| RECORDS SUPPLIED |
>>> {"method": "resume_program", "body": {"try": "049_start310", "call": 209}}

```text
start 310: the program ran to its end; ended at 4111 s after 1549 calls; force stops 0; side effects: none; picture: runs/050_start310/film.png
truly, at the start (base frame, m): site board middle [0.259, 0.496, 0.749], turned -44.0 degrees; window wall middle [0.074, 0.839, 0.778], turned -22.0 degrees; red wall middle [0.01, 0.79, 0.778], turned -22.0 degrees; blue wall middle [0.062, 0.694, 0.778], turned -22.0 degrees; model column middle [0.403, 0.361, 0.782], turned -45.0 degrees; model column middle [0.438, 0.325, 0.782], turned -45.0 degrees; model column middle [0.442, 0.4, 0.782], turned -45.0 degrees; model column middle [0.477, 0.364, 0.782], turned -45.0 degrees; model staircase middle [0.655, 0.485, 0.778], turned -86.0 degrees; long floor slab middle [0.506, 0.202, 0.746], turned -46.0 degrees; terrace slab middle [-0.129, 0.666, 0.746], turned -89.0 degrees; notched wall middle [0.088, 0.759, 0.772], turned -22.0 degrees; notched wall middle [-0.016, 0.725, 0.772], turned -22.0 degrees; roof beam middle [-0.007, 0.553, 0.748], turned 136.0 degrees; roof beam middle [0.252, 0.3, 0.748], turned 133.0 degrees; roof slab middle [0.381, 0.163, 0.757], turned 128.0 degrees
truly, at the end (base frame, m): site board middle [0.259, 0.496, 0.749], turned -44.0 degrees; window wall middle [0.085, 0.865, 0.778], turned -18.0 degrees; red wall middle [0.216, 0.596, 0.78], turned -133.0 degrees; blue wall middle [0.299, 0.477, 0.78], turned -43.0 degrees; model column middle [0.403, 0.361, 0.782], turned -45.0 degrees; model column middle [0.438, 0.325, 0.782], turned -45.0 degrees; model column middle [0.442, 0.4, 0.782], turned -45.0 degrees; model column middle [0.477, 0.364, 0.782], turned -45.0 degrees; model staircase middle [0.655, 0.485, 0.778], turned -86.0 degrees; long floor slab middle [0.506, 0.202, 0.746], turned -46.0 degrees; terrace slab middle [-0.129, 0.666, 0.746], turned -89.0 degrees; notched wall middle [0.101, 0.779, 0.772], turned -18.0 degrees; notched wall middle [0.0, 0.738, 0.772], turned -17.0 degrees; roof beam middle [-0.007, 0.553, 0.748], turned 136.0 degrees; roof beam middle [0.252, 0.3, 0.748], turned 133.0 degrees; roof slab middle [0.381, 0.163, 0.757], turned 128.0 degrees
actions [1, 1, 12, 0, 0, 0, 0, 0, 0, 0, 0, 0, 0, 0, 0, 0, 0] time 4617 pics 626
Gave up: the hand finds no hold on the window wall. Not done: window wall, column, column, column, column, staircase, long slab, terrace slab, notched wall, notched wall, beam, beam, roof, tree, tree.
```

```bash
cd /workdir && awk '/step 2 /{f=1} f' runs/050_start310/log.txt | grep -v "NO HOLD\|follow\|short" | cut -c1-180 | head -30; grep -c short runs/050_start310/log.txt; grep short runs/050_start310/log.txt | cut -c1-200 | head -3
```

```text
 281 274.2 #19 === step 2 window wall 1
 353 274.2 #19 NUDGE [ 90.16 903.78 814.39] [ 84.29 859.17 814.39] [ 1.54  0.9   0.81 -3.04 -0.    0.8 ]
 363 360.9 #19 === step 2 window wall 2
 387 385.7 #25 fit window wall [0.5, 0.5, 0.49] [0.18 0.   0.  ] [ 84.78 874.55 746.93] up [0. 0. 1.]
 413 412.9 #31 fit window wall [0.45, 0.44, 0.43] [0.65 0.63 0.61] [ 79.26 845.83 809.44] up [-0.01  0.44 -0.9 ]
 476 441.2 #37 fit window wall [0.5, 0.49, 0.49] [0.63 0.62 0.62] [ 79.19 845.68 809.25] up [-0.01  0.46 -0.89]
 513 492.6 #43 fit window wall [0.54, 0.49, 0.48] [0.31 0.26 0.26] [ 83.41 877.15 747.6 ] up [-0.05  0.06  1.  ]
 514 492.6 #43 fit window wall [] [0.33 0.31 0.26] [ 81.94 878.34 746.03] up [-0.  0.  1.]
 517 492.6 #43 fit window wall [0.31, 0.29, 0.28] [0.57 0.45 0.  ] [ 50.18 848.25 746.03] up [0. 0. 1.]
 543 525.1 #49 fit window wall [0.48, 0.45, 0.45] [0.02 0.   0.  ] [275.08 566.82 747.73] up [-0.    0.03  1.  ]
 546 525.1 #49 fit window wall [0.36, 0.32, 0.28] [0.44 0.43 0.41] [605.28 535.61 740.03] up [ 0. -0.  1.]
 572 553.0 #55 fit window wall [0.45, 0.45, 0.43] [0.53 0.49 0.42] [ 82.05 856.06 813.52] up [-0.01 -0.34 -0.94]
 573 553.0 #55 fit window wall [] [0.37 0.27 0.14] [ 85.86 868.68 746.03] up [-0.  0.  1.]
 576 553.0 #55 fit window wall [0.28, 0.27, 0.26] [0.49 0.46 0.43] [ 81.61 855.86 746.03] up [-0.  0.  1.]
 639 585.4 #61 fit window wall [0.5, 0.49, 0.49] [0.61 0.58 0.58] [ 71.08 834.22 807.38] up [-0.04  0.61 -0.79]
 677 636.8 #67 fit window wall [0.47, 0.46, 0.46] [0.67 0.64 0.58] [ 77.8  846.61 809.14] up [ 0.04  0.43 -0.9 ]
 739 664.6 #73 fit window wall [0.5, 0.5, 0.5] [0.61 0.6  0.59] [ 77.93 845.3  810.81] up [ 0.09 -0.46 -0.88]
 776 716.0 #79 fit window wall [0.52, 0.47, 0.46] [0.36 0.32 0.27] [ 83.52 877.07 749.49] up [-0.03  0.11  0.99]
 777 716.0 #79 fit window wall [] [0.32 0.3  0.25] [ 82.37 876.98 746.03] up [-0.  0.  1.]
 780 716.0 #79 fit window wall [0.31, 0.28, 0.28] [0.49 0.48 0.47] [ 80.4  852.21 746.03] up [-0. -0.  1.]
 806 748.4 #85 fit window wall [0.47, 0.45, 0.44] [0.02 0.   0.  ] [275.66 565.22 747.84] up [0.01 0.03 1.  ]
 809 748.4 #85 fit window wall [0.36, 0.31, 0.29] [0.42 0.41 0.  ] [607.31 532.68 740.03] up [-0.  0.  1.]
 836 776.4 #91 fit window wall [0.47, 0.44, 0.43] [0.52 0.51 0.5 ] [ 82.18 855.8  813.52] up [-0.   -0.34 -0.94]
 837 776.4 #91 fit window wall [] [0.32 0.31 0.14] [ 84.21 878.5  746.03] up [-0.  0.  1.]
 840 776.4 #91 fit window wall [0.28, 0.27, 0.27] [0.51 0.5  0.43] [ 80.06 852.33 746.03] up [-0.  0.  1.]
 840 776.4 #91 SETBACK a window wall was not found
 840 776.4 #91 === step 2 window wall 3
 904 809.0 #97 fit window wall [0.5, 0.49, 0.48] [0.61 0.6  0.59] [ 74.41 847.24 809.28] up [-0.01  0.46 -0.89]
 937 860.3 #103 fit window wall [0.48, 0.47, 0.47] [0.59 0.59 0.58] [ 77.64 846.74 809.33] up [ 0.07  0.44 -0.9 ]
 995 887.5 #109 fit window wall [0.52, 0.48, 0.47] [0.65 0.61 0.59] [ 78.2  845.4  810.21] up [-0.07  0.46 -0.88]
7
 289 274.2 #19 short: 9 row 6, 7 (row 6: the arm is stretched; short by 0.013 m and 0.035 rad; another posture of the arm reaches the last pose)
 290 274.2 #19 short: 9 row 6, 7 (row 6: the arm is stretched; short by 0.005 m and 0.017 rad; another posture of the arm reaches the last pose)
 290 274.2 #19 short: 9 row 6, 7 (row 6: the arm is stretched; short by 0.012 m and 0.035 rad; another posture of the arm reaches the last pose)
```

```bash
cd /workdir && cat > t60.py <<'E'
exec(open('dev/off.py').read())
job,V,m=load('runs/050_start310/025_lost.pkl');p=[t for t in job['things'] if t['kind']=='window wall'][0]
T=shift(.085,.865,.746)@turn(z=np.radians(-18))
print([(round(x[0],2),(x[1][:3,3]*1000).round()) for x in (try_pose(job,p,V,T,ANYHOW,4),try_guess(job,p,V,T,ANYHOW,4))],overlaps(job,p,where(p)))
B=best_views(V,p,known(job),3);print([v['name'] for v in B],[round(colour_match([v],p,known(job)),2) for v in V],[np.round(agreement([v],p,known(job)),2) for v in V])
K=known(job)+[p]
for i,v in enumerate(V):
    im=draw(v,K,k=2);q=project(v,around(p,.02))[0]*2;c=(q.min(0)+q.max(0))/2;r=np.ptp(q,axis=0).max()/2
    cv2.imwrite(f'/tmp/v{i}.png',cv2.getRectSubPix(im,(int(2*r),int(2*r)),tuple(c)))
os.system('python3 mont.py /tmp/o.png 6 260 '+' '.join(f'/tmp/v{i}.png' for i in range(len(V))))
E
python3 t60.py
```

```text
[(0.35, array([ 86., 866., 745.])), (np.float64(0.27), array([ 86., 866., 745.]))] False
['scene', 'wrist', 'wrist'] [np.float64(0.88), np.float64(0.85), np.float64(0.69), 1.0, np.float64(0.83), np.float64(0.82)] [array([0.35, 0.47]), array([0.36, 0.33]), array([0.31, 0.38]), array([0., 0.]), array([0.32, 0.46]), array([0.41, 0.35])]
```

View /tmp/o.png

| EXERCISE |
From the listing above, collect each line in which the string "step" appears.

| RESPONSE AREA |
cd /workdir && awk '/step 2 /{f=1} f' runs/050_start310/log.txt | grep -v "NO HOLD\|follow\|short" | cut -c1-180 | head -30; grep -c short runs/050_start310/log.txt; grep short runs/050_start310/log.txt | cut -c1-200 | head -3
 281 274.2 #19 === step 2 window wall 1
 363 360.9 #19 === step 2 window wall 2
 840 776.4 #91 === step 2 window wall 3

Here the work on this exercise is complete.